Трудно понять, как это вдруг в номенклатуру попал такой идеально чистый, добрый, интеллигентный человек, как Иванов.
Валерия Александровича любили все: ЦК ВЛКСМ, парторганизация, руководство. Он легко и просто со всеми общался. Мне абсолютно доверял. Валерий Иванов был лицом редакции, а я всегда находилась «в лавке» и свободно работала. Думаю, я компенсировала его слабые стороны: неспособность к быстрым решениям, некоторую, как мне тогда казалось, интеллигентскую мягкотелость.
Были и другие удивительные люди в молодежной редакции. Толя Лысенко, который, тоже впоследствии пройдя испытание властью, сумел, на мой взгляд, остаться самим собой, сохранить человеческие качества. Толя поглощал немыслимое количество книг. Он знал ответы на все вопросы. И хоть мы понимали, что из тридцати ответов двадцать восемь — приблизительных, мы все равно обращались к нему.
Огромная детско-молодежная редакция располагалась в одной большой комнате корпуса, выходившего на Дровяную площадь. Шум стоял чудовищный. В одном углу дрались Евгений Шенгелевич с Федей Надеждиным — они вместе делали передачу, и их драки возникали исключительно на творческой почве. В другом углу режиссер КВН Белла Сергеева громко учила молодых ассистентов и помощников, не обидно называя их «курами» и «дурами». В этой комнате встречались телевизионные бригады, проходили откровенные летучки, рождались замыслы.

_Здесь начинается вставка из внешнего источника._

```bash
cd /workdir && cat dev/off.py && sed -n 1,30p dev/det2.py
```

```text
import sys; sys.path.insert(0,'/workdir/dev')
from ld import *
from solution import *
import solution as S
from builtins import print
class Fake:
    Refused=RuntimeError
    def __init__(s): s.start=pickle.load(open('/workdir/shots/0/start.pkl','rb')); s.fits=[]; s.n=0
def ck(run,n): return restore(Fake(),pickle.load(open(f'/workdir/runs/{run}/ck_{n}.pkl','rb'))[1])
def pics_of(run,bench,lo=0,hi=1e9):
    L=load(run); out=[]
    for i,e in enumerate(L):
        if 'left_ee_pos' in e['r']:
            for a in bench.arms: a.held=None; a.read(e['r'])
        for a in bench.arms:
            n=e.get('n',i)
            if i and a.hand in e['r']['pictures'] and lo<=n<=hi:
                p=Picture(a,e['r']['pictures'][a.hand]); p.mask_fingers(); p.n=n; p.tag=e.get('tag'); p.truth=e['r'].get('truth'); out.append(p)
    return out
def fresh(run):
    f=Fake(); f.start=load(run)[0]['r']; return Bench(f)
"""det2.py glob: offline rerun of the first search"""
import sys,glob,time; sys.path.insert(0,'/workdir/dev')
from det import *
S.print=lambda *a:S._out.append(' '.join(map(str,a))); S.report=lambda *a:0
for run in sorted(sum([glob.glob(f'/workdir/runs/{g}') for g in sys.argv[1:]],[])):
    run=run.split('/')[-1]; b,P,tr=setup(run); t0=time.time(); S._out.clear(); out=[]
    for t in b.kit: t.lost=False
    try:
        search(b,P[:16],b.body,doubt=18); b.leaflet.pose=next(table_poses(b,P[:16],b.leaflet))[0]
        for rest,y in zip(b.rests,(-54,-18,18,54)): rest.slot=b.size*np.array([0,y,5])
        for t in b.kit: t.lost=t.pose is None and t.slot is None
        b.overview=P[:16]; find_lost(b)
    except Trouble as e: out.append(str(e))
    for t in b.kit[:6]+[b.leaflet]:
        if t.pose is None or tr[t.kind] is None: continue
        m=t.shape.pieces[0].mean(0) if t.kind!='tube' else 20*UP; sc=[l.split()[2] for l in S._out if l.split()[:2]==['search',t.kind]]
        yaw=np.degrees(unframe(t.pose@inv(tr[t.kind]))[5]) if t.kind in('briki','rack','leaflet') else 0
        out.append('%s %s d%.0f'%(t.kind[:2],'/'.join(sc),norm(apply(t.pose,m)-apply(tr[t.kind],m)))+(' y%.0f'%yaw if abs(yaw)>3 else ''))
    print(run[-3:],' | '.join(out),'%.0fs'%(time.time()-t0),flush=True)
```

Мы жили одной семьей. Причем порой — в буквальном смысле. Помню, как ассистентом режиссера пришла работать будущая жена Саши Маслякова — Светлана. И мой муж Юра Игнатов работал на телевидении — оператором.
Операторы считались эталоном мужчины. Они действительно были титанами: камеру весом 300–400 кг толкали лбом — руки заняты, держат фокус.
Невероятной красотой и мощью обладал легендарный оператор, к сожалению, рано умерший, — Владимир Киракосов (его именем названа одна из студий на Шаболовке). Он мог виртуозно, не теряя фокуса, сделать наезд через всю студию. На его работу приходили смотреть из всех редакций.
Замечательным оператором был Аркадий Едидович. Я уже упоминала, что Аркаша являлся моим замом по идеологической работе в первом комсомольском бюро на телевидении. В бюро входили также мой будущий муж и Марианна Краснянская.